PPDS Undip
Tuntutan Jaksa Terlalu Ringan di Bawah 5 Tahun, Keluarga Aulia Risma Berharap Hakim Beri Vonis Adil
Tuntutan tiga terdakwa kasus pemerasan Program Pendidikan Dokter Spesialis (PPDS) Universitas Diponegoro (Undip) diangap terlalu ringan.
Penulis: Raf | Editor: raka f pujangga
TRIBUNJATENG.COM, SEMARANG - Tuntutan tiga terdakwa kasus pemerasan Program Pendidikan Dokter Spesialis (PPDS) Universitas Diponegoro (Undip) diangap terlalu ringan bagi Keluarga dr. Aulia Risma Lestari.
Tuntutan jaksa terhadap korban yang menyebabkan kematian berada di bawah lima tahun penjara.
Belum lagi dipotong masa tahanan yang membuat para terdakwa lebih cepat keluar dari hukuman.
Baca juga: Taufik Mantan Kaprodi PPDS Undip Dituntut 3 Tahun Penjara di Sidang Kasus Tewasnya dr Aulia Risma
Tiga terdakwa tersebut adalah Taufik Eko Nugroho (TEN), eks Kaprodi PPDS Undip, Sri Maryani (SM) yang merupakan staf administrasi PPDS Undip, dan Zara Yupita Azra (ZYA) dokter senior korban.
Kuasa hukum keluarga Aulia Risma, Yulisman Alim, mengatakan tuntutan yang dibacakan jaksa terlalu ringan.
"Saya mewakili pihak keluarga atas tuntutan yang barusan disampaikan, dibacakan kami merasa kurang puas atas tuntutan itu karena menurut kami itu terlalu rendah gitu," kata Alim saat ditemui di Pengadilan Negeri Semarang, Rabu (10/9/2025).
Menurutnya, tuntutan hukuman untuk para terdakwa minimal lima tahun penjara.
Namun, jaksa membacakan tuntutan di bawah lima tahun penjara.
"Belum lagi dipotong masa tahanan," ujarnya.
Setelah mendengarkan tuntutan jaksa, tim hukum akan segera mendiskusikannya dengan pihak keluarga korban.
"Kami mohon majelis bisa memutuskan ya seadil-adilnya lah gitu," lanjut Alim.
Eks Kaprodi Program Pendidikan Dokter Spesialis (PPDS) Universitas Diponegoro (Undip) Taufik, dituntut 3 tahun penjara karena diduga melakukan pemerasan.

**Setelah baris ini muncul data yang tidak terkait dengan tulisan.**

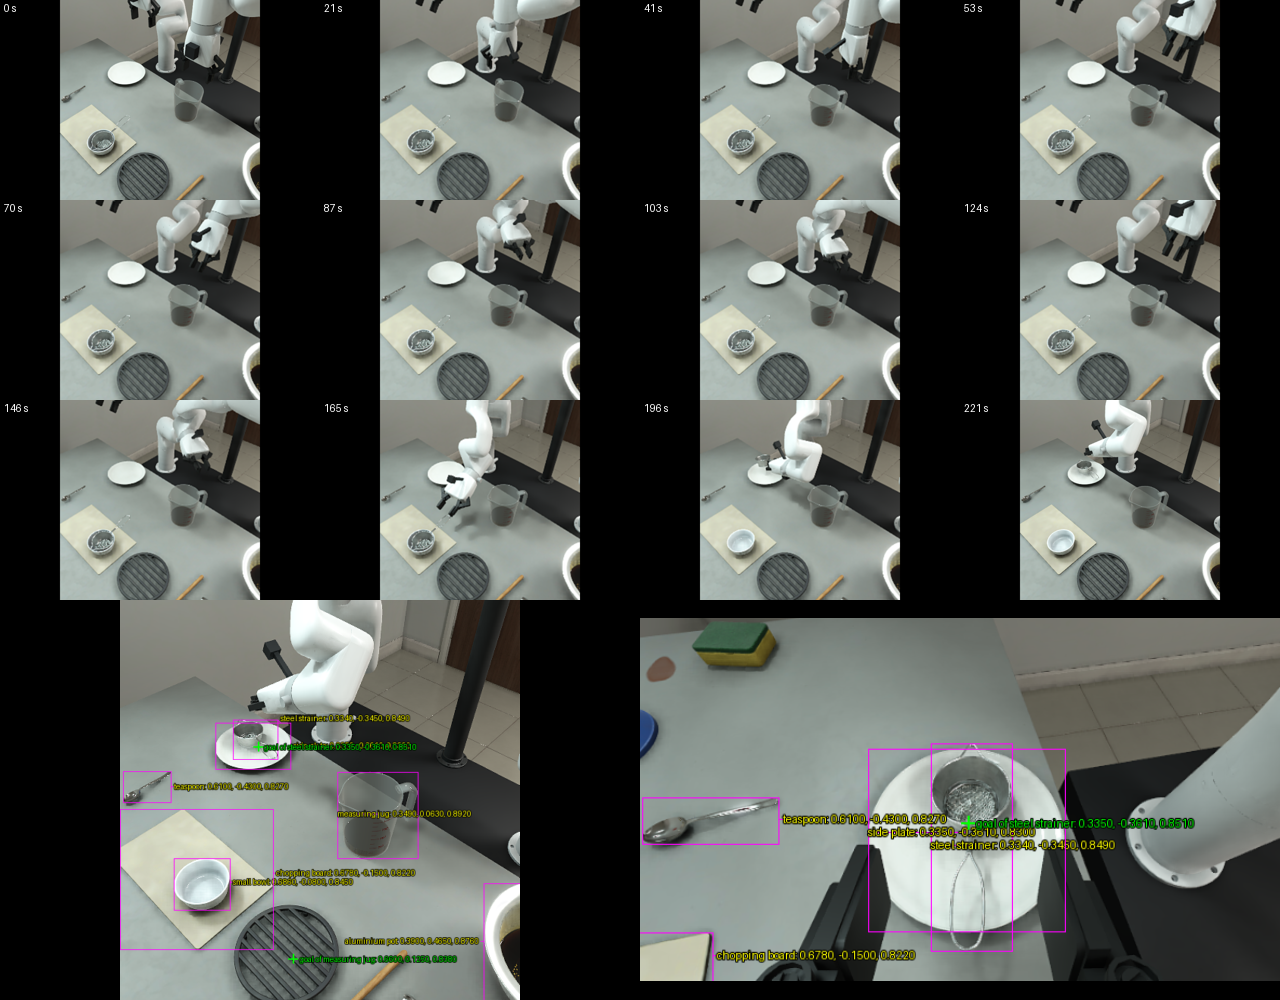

Tuntutan tersebut dibacakan oleh jaksa penuntut umum di Pengadilan Negeri Semarang, Jawa Tengah pada Rabu (10/9/2025).
Menurut jaksa, terdakwa terbukti secara sah dan meyakinkan bersalah melakukan tindak pidana dengan maksud untuk menguntungkan diri sendiri atau orang lain secara melanggar hukum.
"Menyatakan agar terdakwa tetap ditahan," ujar jaksa.
Adapun hal yang memberatkan tuntutan terdakwa adalah karena menimbulkan rasa takut, keterpaksaan, dan tekanan psikologis di lingkungan pendidikan.
"Terdakwa tidak mengakui perbuatannya bahkan cenderung mempersalahkan terdakwa Sri Maryani karena pengumpulan uang," ucap jaksa.
Sementara dua terdakwa lain, Sri Maryani dan Zara Yupita Azra, dituntut dengan hukuman yang lebih ringan, yakni masing-masing 1,6 tahun penjara.
Kasus ini mencuat setelah meninggalnya dokter Aulia Risma Lestari, yang memicu perhatian publik terhadap dugaan praktik perundungan dan pemerasan di lingkungan PPDS FK Undip.
Setelah insiden tersebut, Kementerian Kesehatan (Kemenkes) menghentikan sementara kegiatan praktik PPDS Anestesi di RSUP Dr. Kariadi, Semarang.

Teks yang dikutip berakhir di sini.